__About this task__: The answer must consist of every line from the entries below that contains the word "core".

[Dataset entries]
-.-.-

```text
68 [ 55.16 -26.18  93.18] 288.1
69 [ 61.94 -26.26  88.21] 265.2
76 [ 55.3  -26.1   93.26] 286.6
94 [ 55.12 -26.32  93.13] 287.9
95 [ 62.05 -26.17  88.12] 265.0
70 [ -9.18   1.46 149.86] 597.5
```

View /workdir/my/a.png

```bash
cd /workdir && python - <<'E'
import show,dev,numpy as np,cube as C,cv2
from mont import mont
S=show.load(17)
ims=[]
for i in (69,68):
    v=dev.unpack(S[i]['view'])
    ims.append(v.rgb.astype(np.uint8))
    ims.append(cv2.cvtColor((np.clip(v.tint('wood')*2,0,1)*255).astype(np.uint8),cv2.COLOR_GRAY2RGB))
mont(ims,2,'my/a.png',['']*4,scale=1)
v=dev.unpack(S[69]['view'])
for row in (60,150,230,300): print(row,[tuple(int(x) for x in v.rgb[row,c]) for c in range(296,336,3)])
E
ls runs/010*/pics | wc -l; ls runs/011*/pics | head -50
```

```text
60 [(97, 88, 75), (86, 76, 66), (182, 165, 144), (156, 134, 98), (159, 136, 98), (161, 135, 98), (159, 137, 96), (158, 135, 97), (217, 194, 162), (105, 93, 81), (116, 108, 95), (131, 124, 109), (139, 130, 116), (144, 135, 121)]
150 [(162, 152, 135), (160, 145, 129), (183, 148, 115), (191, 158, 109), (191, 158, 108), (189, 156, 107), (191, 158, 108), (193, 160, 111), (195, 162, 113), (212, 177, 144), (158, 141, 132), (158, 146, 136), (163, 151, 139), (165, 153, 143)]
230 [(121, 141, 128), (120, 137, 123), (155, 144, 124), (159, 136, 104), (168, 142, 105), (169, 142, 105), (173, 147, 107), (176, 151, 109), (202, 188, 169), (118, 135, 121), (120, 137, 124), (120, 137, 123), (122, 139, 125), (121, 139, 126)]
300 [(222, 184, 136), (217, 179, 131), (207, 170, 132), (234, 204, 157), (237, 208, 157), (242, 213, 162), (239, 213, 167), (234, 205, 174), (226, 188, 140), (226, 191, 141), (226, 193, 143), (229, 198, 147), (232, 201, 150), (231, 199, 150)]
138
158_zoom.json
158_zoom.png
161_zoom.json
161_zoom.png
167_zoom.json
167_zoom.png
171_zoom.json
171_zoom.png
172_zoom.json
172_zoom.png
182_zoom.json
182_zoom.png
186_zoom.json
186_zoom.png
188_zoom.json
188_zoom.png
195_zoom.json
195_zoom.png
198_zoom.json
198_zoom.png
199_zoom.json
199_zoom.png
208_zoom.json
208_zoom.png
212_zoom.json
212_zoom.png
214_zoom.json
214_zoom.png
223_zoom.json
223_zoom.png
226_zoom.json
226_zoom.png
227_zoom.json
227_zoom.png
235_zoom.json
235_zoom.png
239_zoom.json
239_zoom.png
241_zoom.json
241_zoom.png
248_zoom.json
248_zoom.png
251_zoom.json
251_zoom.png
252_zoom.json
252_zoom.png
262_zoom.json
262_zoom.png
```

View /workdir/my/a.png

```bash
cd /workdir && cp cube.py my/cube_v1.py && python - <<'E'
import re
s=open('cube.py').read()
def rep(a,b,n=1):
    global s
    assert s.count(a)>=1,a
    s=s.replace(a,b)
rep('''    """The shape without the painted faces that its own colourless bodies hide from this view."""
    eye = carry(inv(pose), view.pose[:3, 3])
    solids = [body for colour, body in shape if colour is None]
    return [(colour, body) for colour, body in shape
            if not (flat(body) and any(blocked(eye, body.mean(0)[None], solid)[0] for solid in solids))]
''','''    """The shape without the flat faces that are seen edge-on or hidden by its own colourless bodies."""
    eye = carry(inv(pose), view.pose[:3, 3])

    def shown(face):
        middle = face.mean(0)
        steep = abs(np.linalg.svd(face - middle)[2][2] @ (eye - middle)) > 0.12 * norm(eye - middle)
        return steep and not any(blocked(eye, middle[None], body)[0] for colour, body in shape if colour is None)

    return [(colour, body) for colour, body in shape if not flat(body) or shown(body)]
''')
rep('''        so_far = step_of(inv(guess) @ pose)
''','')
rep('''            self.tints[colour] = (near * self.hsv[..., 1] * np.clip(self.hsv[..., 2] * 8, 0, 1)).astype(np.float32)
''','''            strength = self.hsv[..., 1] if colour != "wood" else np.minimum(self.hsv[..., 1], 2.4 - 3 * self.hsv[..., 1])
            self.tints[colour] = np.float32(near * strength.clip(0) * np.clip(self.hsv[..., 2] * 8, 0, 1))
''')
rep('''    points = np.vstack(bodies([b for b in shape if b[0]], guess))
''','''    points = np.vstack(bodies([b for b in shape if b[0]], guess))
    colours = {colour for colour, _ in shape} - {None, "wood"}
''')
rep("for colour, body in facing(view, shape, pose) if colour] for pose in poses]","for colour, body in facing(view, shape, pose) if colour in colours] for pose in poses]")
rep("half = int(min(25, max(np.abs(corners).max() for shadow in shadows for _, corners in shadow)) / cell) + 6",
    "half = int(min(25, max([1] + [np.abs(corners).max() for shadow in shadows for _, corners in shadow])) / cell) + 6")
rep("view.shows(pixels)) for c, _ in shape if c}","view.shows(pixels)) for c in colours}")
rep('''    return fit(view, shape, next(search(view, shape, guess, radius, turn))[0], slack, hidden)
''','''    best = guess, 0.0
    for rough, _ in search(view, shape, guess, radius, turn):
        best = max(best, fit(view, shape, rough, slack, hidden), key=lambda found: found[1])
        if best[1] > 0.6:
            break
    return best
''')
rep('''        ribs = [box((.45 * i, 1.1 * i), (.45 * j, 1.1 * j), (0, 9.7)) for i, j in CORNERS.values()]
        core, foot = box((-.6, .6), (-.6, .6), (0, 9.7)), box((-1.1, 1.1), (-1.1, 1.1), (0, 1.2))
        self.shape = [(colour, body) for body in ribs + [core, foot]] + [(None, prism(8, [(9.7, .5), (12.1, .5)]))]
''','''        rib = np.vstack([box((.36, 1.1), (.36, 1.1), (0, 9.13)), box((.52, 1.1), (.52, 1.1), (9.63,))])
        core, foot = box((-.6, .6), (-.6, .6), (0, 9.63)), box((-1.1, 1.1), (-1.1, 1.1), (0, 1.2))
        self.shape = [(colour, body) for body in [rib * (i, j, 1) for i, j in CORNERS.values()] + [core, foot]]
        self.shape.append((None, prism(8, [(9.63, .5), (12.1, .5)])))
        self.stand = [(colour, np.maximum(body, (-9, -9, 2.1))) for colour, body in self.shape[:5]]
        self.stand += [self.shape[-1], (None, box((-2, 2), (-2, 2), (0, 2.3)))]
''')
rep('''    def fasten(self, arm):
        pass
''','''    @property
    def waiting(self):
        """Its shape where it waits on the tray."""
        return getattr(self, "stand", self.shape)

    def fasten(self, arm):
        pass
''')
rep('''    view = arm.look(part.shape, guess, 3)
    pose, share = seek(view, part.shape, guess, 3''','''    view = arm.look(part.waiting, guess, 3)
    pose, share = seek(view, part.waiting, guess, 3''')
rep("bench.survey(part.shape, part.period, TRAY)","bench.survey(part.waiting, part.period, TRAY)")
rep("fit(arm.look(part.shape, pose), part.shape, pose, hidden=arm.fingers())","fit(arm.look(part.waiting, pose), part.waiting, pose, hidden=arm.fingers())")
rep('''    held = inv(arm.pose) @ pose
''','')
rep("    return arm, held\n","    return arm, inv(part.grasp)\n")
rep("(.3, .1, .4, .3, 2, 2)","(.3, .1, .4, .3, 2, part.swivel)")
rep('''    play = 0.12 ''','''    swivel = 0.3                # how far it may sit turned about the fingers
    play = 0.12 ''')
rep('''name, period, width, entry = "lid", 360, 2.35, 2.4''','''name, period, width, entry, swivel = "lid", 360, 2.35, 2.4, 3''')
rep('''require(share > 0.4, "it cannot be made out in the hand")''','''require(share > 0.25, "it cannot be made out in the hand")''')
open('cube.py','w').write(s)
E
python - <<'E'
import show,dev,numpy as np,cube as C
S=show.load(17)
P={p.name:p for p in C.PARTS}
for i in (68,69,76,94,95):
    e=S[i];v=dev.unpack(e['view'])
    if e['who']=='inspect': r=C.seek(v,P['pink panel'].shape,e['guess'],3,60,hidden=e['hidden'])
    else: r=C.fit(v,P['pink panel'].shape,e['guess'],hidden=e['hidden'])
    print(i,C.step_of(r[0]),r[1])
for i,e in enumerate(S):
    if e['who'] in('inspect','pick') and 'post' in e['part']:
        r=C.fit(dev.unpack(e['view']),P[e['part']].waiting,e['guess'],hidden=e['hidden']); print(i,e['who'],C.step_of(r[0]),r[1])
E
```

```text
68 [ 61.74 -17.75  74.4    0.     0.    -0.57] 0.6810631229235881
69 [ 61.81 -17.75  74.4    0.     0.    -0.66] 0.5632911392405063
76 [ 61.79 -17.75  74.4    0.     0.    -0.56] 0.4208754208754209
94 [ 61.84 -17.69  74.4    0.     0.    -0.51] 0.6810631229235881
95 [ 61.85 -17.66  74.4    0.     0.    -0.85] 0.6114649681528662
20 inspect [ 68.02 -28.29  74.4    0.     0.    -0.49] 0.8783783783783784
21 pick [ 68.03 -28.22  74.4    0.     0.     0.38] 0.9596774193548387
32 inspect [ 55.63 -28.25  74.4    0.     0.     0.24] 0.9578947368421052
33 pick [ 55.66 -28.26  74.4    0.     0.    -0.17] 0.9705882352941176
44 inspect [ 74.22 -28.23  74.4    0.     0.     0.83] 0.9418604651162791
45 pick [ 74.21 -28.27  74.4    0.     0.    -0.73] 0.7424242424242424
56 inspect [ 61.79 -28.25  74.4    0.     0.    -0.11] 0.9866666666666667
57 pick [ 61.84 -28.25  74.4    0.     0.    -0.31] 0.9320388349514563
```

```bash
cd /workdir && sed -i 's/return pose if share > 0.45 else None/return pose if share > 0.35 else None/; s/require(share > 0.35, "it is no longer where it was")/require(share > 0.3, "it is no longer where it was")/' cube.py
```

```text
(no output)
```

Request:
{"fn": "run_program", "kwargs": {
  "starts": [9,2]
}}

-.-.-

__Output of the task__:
        core, foot = box((-.6, .6), (-.6, .6), (0, 9.7)), box((-1.1, 1.1), (-1.1, 1.1), (0, 1.2))
        self.shape = [(colour, body) for body in ribs + [core, foot]] + [(None, prism(8, [(9.7, .5), (12.1, .5)]))]
        core, foot = box((-.6, .6), (-.6, .6), (0, 9.63)), box((-1.1, 1.1), (-1.1, 1.1), (0, 1.2))
        self.shape = [(colour, body) for body in [rib * (i, j, 1) for i, j in CORNERS.values()] + [core, foot]]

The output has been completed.